Соглашаюсь только на таких условиях! Дипломатическая нота! Ультиматум! Вот такой наш ответ Чемберлену!

Они обе засмеялись — тихонько и весело, глядя друг на друга.

И у обеих лучились глаза — пониманием, родным теплом и любовью.

— А откуда ты знаешь про Чемберлена? Где-то прочла? — спросила бабушка.

Внучка озадаченно сдвинула брови, подумала — но так и не вспомнила. И дёрнула плечами: — Да не знаю я! Не помню. Где-то ж вычитала.

И они обе снова весело и тихо рассмеялись, тепло глядя друг на дружку.

В дверь позвонили.

Внучка вскочила пружиной и кинулась в прихожую — открыть.

— Спроси, кто! — собрав силы, как можно громче напомнила бабушка вслед.

В комнату вплыла Изольда Леонидовна, в длинном ярком домашнем платье и с широкой улыбкой, чисто по-соседски.

Внучка дала себе установку: быть с ней приветливой и учтивой («ради бабушкиного здоровья»). И даже решила не обращать внимания на её пунцовую помаду, которая, как всегда, была налицо, даже дома.

Внучка так решила не только из-за бабушки — хотя это, конечно, было сейчас основное: лишний раз не огорчать, не усугублять.

Просто — после телефонного разговора — Изольда Леонидовна почему-то уже не казалась внучке такой уж противной.

Тем более, что её визит был кратким — как всегда, когда у бабушки гостила внучка. Ну, а бабушкино общение во внучкино отсутствие — это уж не внучкина забота.

Изольда Леонидовна посетовала на позднюю осень и сырую погоду.

С жаром призывала бабушку поскорее поправиться, выздороветь и больше никогда не болеть, и бабушка, кажется, немного устала благодарить за все заклинания.

Далее соседка пылко порывалась сходить для бабушки в аптеку — а если там чего не будет, так есть знакомые врачи, тут же всё раздобудут. И, кажется, бабушка снова немножко утомилась вежливо и с благодарностями отнекиваться. И уверять, что лекарства в рецепте недорогие и общедоступные. И внучка сходит в аптеку сама, здесь же совсем рядом, в соседнем доме.

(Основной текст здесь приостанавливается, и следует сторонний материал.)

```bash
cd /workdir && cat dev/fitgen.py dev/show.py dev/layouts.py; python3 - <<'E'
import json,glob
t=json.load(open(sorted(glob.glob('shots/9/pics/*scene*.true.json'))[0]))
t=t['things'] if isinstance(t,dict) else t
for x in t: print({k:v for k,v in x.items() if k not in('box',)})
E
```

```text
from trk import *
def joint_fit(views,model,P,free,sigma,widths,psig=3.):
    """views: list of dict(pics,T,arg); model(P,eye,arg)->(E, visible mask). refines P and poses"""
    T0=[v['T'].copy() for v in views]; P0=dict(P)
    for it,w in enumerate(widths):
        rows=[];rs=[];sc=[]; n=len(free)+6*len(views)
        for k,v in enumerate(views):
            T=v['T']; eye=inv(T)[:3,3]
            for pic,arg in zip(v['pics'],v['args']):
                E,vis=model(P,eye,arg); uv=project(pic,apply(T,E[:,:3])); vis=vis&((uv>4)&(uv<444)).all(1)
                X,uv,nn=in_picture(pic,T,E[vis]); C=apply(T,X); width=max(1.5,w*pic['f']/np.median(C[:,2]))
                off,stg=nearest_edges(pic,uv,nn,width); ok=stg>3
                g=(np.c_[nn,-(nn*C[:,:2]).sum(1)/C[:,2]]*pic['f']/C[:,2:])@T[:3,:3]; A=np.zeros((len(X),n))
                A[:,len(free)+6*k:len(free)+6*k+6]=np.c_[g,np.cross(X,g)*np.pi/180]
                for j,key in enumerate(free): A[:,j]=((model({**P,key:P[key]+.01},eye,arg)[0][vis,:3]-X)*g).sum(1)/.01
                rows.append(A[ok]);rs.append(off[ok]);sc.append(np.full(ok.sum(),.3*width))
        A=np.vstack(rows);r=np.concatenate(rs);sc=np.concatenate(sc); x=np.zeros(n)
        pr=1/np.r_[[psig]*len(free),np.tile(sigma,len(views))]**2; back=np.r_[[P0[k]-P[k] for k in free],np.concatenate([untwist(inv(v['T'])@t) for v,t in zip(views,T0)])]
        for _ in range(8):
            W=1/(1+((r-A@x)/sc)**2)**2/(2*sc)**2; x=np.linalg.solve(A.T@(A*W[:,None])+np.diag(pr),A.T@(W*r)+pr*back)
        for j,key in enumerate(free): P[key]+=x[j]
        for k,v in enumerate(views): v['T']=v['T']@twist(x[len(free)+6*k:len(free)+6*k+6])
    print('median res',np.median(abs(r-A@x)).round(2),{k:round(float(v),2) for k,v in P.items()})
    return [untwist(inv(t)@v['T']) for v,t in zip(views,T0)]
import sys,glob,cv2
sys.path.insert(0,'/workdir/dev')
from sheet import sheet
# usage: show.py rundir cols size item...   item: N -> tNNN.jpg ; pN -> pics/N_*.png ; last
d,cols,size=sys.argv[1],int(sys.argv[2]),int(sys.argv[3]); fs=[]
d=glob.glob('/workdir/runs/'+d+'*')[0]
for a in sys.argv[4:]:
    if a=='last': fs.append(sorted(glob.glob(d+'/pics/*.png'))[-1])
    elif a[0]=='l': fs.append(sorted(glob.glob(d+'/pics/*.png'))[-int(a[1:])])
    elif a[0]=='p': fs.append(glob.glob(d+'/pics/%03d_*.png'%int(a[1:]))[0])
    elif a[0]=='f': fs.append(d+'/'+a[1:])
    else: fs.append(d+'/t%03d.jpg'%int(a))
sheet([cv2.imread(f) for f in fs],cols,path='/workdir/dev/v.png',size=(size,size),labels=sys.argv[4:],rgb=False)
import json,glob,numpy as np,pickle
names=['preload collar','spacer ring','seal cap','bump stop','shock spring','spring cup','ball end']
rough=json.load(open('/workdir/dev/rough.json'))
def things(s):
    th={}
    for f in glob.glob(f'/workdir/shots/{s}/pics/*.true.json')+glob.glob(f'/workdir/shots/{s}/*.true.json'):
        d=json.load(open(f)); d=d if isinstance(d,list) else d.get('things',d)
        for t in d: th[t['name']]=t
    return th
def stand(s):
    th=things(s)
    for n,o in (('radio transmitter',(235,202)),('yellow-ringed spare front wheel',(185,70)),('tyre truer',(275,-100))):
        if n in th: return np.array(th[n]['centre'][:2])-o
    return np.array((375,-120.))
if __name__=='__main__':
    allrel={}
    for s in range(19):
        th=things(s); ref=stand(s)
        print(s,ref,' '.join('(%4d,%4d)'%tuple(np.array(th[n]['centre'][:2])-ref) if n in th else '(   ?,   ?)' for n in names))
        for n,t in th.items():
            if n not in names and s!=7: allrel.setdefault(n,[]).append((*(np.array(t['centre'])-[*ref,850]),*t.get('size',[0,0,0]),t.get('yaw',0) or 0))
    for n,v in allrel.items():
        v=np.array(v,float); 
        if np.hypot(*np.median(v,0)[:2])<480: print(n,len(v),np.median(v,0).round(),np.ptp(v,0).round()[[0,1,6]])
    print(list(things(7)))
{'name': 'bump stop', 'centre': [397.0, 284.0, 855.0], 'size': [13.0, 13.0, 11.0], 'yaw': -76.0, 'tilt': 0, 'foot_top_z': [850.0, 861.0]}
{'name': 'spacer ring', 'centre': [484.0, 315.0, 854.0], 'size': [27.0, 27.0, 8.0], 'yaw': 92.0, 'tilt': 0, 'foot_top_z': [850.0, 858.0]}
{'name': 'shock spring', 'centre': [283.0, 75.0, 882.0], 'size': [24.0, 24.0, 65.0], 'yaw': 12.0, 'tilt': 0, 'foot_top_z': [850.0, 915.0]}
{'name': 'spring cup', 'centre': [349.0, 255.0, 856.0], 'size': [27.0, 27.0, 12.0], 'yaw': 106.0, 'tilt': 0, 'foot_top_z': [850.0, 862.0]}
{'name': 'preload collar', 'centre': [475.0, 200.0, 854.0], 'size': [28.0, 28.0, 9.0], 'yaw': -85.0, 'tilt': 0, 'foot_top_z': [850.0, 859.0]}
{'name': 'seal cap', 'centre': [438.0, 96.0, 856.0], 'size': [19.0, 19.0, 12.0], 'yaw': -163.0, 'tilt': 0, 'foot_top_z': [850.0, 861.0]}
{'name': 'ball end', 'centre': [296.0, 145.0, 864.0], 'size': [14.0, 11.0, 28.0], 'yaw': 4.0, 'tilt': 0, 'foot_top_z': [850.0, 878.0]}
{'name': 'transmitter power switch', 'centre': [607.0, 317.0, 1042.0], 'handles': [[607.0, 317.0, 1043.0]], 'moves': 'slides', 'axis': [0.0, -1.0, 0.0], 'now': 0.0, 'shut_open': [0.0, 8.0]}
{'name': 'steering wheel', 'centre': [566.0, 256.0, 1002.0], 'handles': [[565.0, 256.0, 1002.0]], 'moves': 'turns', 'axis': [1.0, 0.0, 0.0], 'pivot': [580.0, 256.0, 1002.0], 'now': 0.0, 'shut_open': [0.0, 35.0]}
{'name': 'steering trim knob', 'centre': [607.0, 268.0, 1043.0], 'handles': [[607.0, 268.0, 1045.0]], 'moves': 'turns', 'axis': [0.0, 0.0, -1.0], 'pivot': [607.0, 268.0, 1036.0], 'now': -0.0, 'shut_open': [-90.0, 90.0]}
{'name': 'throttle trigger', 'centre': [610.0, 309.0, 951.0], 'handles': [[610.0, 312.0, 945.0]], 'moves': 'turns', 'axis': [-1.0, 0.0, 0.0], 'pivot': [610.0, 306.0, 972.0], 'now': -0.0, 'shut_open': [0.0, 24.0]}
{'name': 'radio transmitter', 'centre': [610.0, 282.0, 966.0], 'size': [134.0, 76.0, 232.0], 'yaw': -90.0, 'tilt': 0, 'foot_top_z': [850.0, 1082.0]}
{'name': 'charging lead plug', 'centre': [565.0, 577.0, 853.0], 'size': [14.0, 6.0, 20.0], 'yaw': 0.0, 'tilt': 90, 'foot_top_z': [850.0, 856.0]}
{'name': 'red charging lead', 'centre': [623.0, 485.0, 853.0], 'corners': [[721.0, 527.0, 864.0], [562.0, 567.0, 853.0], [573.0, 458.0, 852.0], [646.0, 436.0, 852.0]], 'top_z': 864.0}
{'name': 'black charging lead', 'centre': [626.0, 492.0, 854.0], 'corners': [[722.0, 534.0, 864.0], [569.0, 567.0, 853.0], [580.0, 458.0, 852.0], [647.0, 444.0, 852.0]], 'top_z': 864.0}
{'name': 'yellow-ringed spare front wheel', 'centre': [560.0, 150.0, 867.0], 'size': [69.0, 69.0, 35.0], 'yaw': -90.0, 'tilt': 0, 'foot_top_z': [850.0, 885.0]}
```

И тогда Изольда Леонидовна предложила сделать торт.

Роскошный — и в то же время очень нежный и тающий во рту — «Наполеон». Или даже — бабушкин коронный! — «Зимний сон». Она знала, что на важные праздники бабушка всегда делает один из этих тортов. И теперь хотела помочь, раз уважаемая соседка болеет: сделать ей приятное.

Услышав, что бабушка как раз собиралась делать «Зимний сон» — причём, обязательно, потому что дочь очень просила, — Изольда выказала такое рвение — что тут уже отказаться не было никакой возможности. Бабушка попыталась — но стало ясно: отказ нанесёт Изольде Леонидовне такую душевную травму… Что восстановить добрососедские отношения будет очень непросто.

И бабушка сдалась.

Изольда Леонидовна уже почти полетела из квартиры — буквально, на крыльях радости — едва вырвав бабушкино согласие.

Но бабушке всё же удалось её остановить — и вручить заготовленные ингредиенты. А то соседка хотела тут же отправиться на центральный рынок — самой всё закупить. Всё самое лучшее.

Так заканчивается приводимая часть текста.